Mau tau bagaimana skenarionya:
  1. Pastikan kalau kamu punya jadwal pesawat yang super duper pagi
  2. Pastikan kalau kamu tidak bermalam di Jakarta. Ambil Bandung biar sama persis ama aku
  3. Buat skenario gedar gedor pintu di tengah malam buta, tepatnya jam 1 pagi. Skenario didasarkan janji surga untuk mengantar dimalam sebelumnya. Tentunya tidak ada satupun pintu yang terbuka, dan pastinya ada 1001 alasan yang bisa diciptakan untuk itu dan terpercaya.
  4. Kalau kasus # 3 terjadi, pastikan punya ayah superduper baik untuk rela bangun dan mengantar (papiku itu!)
  5. Buatlah sebuah cerita yang tidak masuk di akal, di menit-menit terakhir keberangkatan travel jam 2 pagi itu. Misalnya, tiba tiba seluruh pintu kendaraan tidak bisa dibuka dengan cara apapun, tentu saja dengan mempergunakan kunci yang biasa dipake.
  6. Biar tambah melas, tambah dengan adegan telpon travel memohon perpanjangan waktu 10 menit. Tapi,
  7. Percayalah, biarpun sehari-hari travel tersebut sering terlambat 5-15 menit, sebagaimana film film yang beredar, pagi itu si travel memutuskan tidak ada perpanjangan waktu
  8. Lima menit yang menentukan sisa hari, buat ini sebagai subtitle dari judul film terminal a la Pojok Hablay.
  9. Pastikan pemeran utama memiliki telepon yang punya pulsa karena akan ada kesempatan untuk telpon sana sini, menelpon penerangan dan berbagai travel untuk mencari kendaraan, hanya untuk mendapati semua baru ada jam 4 pagi, yang mana berarti jam 8 di Bandara, dan itu pun penuh.
  10. Ini nih, adegan mati gaya yang asik. Tidur gak bisa, kerja gak bisa, yang ada musti ekspresi kedinginan (bayangkan jam 3-4 pagi di Bandung yang baru diguyur hujan)
  11. Pastikan punya stasiun kereta yang ada jadwal jam 5 pagi, dan keberuntungan sedikit diberikan, kalau gak terlalu stress. Misalnya, berhasil mendapatkan tiket bisnis terakhir yang terjual! Keren kan
  12. Karena ini jaman modern, percakapan lewat telepon genggam harus selalu ada. Dalam hal ini, menelepon rekan seperjalanan yang sudah ada di bandara dan bingung, menelepon sejumlah rekan untuk cari info pesawat alternatif, menelepon sejumlah orang lain yang berkenan disuruh suruh nyari penerbangan alternatif itu
  13. Kali ini, supaya tampak nyata, kereta tentunya harus terlambat 30 menit yang berarti
  14. Kelewat lagi untuk naik pesawat jam 9 yang sebetulnya ada kursi untuk menjadi penumpang cadangan di jam 1 siang
  15. Photobucket - Video and Image HostingInilah adegan resmi "terminal" dimulai, menghabiskan waktu di terminal Cengkareng, Soekarno Hatta.
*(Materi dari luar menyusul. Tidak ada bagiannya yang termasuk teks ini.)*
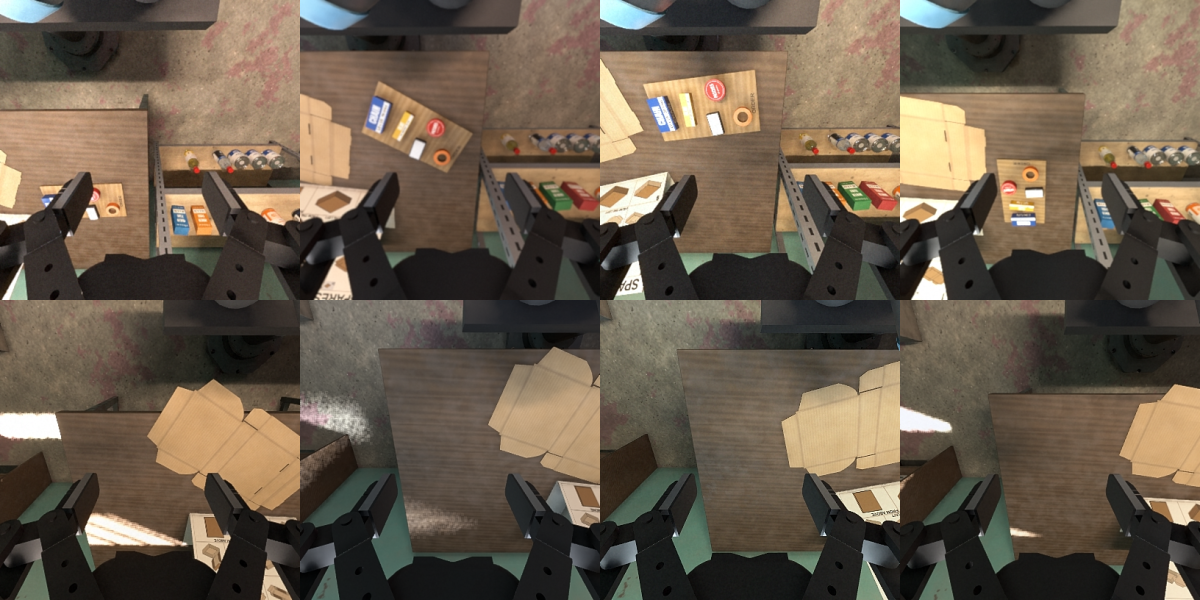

Untungnya bisa sedikit lebih gaya dari Tom Hanks di Terminal, masih ada laptop, wifi, telepon genggam, roti boy dan hot chocolate royal oh la la.
  16. Menit-menit penentuan di jam 1 siang, harus diisi oleh sekumpulan mahluk yang membuat sumpah serapah bisa dikeluarkan. Bisapakai nama seperti Pak Sukahar yang gahar. Adegan mengantri bisa menunjukkan kekuatan manusia Indonesia dalam menjebol antrian seperti apapun dengan berbagai gaya, kicep atau kertas kertas bernomor yang dikeluarkan Bank Indonesia
  17. Supaya terminal-nya berlangsung agak lama, gak cuman 4 jam, pastikan tidak memperoleh tiket. Misalnya karena kurang gaya, tidak pakai safari, tidak punya dompet tebal dan tidak punya relasi. Silahkan pilih salah satu
  18. Berikan sesuatu yang baik disini, misalnya ada tiket untuk keesokan harinya, di pagi hari, yang harus dibeli jam 1 siang itu juga, masih bisa dibeli walaupun udah agak lewat, karena kebaikan hati petugas yang mau nunggu ambil duit ke ATM dulu.
  19. Tambahkan sedikit kebahagiaan, misalnya masih bisa masuk ke dalam bandara walaupun kertas waiting list menunjukkan waktu pesawat jam 1, tapi entah bagaimana bisa tidak terlihat dan berhasil lolos.
  20. Akhiri dengan adegan menulis untuk blog dengan judul 20 Adegan Film Terminal Ala Pojok Hablay di depan terminal F sekian, sambil mengisi batere laptop
Perbedaan utama antara aku dan Tom Hanks adalah ada Abang, seorang ibu, teman tukang berburu sekolah, teman tukang nulis & foto, teman tukang bikin peta, teman kerja, dan keluarga tersayang yang membuat aku merasa tetap ada yang menemani perjalananku.

Moral cerita: hati-hati dengan yang kamu harapkan. (Lho?!?)

Nah, menurut kamu, perlu ada yang ditambah, dikurangi atau bentuk modifikasi lain? Atau ada yang berminat memfilmkan?